Closed amjass12 closed 4 years ago

amjass12 commented 4 years ago

Hello,

I read your recent paper in PNAS with great interest and am really excited by the elegant way in which it is able to detect gene interaction networks. I would like to apply this to my data and was wondering if you could provide some clarification on a few questions I have, thanks!

I have built a standard classification NN with keras, that is aimed at understanding bulk RNA-seq data. The samples all consist of information such as sex, age and organ. so if I have an expression matrix of samples as cols and genes as rows:

sample 1 will have its own organ, sex and age label etc... This is therefore a multi-class multi label classification task (binary_crossentropy with sigmoid activation at the final layer)....

I read your paper with great interest:: I would like to combine this network with the CNN you have created so that I could identify gene-gene interactions between different sexes, different ages and organs etc.... basically, for the different classes...

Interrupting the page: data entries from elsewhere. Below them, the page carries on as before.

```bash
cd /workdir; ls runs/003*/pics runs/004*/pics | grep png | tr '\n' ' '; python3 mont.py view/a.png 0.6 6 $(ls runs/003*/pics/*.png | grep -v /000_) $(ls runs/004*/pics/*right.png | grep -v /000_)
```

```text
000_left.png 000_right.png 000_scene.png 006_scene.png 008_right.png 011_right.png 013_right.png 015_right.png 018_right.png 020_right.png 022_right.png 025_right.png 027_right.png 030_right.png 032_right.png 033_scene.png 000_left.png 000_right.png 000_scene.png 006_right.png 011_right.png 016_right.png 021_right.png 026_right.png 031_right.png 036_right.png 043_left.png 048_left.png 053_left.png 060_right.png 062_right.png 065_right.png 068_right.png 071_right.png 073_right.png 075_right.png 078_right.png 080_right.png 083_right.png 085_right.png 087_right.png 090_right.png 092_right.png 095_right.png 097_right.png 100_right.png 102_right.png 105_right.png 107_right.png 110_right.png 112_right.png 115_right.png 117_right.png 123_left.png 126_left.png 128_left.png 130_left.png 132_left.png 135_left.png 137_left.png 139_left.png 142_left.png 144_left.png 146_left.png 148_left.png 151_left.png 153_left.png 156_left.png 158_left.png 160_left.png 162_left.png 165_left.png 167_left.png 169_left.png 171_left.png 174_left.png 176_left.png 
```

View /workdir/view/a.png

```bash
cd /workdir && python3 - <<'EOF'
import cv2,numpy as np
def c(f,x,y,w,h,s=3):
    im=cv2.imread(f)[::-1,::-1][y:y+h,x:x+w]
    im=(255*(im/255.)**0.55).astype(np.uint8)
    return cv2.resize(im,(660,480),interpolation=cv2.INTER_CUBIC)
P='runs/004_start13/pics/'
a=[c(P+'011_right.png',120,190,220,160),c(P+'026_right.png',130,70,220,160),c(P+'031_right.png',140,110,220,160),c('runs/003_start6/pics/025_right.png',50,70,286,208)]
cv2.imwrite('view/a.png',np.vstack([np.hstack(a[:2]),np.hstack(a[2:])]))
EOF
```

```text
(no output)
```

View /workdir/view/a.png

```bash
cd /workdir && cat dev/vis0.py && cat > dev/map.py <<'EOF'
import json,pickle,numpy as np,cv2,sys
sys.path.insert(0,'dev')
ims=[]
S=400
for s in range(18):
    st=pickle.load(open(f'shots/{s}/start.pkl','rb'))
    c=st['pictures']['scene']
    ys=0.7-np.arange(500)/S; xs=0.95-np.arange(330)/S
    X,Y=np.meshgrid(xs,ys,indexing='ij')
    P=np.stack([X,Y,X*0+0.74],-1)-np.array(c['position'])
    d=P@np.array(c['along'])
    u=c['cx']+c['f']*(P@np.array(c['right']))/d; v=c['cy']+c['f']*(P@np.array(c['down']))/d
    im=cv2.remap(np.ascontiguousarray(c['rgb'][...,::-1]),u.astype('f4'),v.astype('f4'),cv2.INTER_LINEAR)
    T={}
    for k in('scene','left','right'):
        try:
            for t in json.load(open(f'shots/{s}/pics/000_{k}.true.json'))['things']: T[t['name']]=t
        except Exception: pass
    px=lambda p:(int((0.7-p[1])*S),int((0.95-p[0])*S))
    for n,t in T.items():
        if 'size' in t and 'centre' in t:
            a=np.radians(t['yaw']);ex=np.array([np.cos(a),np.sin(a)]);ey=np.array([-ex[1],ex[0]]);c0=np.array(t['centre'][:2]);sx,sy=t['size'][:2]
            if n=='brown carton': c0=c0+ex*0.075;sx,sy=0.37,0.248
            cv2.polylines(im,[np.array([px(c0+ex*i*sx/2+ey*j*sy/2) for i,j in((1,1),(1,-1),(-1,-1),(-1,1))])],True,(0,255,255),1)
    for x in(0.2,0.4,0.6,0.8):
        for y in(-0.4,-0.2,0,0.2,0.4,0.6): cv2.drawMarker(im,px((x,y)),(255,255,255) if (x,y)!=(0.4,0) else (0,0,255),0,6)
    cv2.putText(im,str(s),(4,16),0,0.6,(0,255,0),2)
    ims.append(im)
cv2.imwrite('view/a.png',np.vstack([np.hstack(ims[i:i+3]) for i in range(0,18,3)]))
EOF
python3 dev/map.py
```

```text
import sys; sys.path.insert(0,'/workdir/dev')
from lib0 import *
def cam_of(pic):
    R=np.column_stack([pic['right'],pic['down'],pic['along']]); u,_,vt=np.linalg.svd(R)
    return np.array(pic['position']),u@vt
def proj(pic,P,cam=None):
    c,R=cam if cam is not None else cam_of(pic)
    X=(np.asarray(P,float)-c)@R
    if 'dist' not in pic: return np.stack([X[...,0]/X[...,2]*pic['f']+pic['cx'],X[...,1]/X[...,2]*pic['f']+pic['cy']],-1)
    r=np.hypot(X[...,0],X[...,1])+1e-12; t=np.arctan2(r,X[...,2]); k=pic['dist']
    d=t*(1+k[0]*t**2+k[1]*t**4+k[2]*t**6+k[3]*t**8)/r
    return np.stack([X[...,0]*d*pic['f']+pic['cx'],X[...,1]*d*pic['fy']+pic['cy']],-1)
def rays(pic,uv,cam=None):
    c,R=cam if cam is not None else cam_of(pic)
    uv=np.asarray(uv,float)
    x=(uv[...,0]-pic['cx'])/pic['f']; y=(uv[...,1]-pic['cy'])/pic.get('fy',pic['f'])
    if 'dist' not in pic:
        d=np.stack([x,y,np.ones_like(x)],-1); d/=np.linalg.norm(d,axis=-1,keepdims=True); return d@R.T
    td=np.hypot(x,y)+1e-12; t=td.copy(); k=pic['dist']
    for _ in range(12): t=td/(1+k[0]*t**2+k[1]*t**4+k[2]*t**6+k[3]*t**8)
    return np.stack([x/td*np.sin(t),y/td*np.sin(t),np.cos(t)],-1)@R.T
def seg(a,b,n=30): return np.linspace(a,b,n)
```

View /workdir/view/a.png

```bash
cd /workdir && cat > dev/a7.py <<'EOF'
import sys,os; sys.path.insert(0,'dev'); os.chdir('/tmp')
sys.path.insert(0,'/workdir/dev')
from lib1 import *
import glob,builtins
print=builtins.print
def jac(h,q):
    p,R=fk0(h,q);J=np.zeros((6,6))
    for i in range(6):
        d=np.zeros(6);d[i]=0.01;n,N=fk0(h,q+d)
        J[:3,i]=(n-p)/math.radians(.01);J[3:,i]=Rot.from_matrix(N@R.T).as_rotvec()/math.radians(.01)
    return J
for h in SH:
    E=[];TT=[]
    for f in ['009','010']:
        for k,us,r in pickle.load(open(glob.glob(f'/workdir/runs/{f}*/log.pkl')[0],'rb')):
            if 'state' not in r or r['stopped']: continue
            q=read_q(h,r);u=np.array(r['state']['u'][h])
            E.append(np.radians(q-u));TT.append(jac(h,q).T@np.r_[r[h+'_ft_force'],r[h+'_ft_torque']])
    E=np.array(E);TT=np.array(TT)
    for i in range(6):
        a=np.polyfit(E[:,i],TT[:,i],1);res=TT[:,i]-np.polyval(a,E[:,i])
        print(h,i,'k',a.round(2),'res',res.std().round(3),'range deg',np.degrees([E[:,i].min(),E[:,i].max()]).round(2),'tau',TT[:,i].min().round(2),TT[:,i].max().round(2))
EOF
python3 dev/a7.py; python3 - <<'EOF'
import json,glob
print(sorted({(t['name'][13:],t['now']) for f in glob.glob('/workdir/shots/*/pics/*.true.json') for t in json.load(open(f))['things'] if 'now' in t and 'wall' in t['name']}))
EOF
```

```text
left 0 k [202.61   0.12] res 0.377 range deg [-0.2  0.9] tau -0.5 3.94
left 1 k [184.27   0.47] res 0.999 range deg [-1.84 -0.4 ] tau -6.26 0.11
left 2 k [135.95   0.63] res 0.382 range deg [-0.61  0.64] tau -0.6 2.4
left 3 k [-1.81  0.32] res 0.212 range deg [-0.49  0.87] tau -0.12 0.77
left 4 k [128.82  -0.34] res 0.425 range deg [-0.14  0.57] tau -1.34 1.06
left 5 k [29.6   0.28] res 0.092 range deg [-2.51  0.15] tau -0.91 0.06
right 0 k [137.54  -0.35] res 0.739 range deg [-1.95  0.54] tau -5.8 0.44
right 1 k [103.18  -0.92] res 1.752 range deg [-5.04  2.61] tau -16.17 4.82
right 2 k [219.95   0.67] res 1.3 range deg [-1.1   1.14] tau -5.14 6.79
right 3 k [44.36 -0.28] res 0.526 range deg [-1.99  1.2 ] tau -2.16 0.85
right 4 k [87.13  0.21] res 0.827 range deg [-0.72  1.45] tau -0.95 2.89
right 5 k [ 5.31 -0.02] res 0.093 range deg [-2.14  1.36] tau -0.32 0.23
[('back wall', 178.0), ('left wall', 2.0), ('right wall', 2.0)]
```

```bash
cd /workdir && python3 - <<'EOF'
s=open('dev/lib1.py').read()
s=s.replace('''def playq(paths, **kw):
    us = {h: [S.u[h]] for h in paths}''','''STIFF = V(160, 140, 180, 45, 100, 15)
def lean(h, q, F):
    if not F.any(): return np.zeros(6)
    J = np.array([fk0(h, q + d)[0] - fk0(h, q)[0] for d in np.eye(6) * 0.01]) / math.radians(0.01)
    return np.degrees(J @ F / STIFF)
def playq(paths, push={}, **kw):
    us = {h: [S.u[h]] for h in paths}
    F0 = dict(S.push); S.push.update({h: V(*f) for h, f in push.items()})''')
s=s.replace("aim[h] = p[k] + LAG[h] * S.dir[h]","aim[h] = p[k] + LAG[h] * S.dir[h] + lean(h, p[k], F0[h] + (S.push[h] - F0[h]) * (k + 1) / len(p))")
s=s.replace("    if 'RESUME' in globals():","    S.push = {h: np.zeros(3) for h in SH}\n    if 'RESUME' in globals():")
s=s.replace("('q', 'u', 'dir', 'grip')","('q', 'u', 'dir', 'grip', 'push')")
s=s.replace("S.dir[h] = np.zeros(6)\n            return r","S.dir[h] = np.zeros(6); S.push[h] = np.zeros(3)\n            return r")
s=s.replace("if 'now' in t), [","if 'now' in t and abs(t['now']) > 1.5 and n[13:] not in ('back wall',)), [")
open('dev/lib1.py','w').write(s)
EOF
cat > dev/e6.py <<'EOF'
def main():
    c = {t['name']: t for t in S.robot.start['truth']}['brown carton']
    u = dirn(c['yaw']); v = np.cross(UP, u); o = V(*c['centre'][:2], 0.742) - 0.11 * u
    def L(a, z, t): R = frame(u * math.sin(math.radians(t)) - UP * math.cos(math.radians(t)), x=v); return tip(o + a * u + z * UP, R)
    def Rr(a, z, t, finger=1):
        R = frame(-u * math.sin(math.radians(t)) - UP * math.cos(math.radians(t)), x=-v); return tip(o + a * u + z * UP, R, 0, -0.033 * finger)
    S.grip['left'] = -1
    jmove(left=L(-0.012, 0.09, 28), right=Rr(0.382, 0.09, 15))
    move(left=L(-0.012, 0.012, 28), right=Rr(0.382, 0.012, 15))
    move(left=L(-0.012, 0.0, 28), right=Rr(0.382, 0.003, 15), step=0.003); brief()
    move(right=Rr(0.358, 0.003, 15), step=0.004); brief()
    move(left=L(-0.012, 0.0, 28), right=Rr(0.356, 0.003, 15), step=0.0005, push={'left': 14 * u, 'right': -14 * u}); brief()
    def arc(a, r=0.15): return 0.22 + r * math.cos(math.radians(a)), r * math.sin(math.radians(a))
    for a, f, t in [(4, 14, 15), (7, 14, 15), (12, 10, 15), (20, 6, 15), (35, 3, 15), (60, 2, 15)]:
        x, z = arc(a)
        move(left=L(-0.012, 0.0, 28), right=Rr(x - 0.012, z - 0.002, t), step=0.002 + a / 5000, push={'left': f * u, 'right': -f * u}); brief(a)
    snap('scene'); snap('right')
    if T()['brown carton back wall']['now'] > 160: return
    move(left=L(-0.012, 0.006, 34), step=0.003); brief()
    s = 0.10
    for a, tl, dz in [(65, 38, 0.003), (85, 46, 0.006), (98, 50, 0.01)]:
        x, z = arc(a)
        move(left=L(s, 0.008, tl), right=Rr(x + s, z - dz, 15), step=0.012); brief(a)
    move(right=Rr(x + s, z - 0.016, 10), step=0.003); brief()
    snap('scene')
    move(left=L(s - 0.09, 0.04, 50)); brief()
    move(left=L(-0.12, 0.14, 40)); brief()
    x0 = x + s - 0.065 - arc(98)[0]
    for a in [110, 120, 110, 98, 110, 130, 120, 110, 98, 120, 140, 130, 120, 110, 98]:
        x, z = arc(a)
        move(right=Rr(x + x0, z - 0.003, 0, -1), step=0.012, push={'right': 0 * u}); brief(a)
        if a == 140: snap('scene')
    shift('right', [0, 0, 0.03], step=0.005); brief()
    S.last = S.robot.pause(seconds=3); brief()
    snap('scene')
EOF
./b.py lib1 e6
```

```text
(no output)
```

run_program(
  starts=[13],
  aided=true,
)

One thing that is unclear to me from the source code, is where you obtain your gene-gene interaction data, and where this is fed in to the network as the reference interactions data? are y_train labels still the classes in my data such as organ age etc...

Is it possible for this network to be joined in to the sequential model at some concatenated layer between two networks?

sorry for the vague question, but I am just trying to understand the potential application here..

thanks!!

xiaoyeye commented 4 years ago

Hi,

Thanks for your interest. For the gene interaction data, It depends on the specific task you want and we extracted it from other datasets. For example, it is from Chip-seq for TF-target prediction, from KEGG and Reactome database when we are trying to predict all gene interactions based on a large comprehensive single cell dataset and from GSEA gene set when we are trying to predicton gene functions.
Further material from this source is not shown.